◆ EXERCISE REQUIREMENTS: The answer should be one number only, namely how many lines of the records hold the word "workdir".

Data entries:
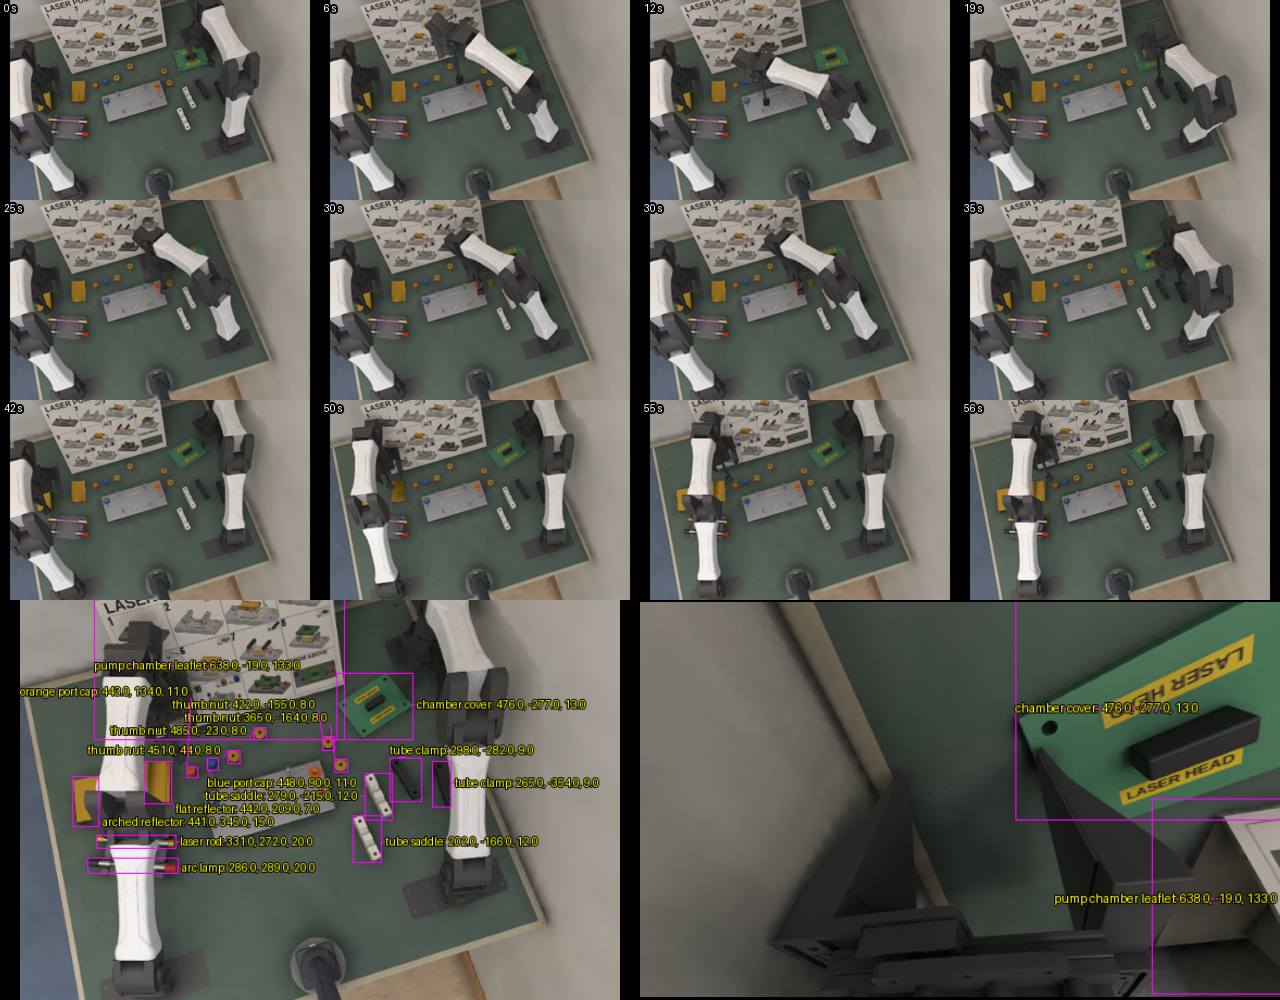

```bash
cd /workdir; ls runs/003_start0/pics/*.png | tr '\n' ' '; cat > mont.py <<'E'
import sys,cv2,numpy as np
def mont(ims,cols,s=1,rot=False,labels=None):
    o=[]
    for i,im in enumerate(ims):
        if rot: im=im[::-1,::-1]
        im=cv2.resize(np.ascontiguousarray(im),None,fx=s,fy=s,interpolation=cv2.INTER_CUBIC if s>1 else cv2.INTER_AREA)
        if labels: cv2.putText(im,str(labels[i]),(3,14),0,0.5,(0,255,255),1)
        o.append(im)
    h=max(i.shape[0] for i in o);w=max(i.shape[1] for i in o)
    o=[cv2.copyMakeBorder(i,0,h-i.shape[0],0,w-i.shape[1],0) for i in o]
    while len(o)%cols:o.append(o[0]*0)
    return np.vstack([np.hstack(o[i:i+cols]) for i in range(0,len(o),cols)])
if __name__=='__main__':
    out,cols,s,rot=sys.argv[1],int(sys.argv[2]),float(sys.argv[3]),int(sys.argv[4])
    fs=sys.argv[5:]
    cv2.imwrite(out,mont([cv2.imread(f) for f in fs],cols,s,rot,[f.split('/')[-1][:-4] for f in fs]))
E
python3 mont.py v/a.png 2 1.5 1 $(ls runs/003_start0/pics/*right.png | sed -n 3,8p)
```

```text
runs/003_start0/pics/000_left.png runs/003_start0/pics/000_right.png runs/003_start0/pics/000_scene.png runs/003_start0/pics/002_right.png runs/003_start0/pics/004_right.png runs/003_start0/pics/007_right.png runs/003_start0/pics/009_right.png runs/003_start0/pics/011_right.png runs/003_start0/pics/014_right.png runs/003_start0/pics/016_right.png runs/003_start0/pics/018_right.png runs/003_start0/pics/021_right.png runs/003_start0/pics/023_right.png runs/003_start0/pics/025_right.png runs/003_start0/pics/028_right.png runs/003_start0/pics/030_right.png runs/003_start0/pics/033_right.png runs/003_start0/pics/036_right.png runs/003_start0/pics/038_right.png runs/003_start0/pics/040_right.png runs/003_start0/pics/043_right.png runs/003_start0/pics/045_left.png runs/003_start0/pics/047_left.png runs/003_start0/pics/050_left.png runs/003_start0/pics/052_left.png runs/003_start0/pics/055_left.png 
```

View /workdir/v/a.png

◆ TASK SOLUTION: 2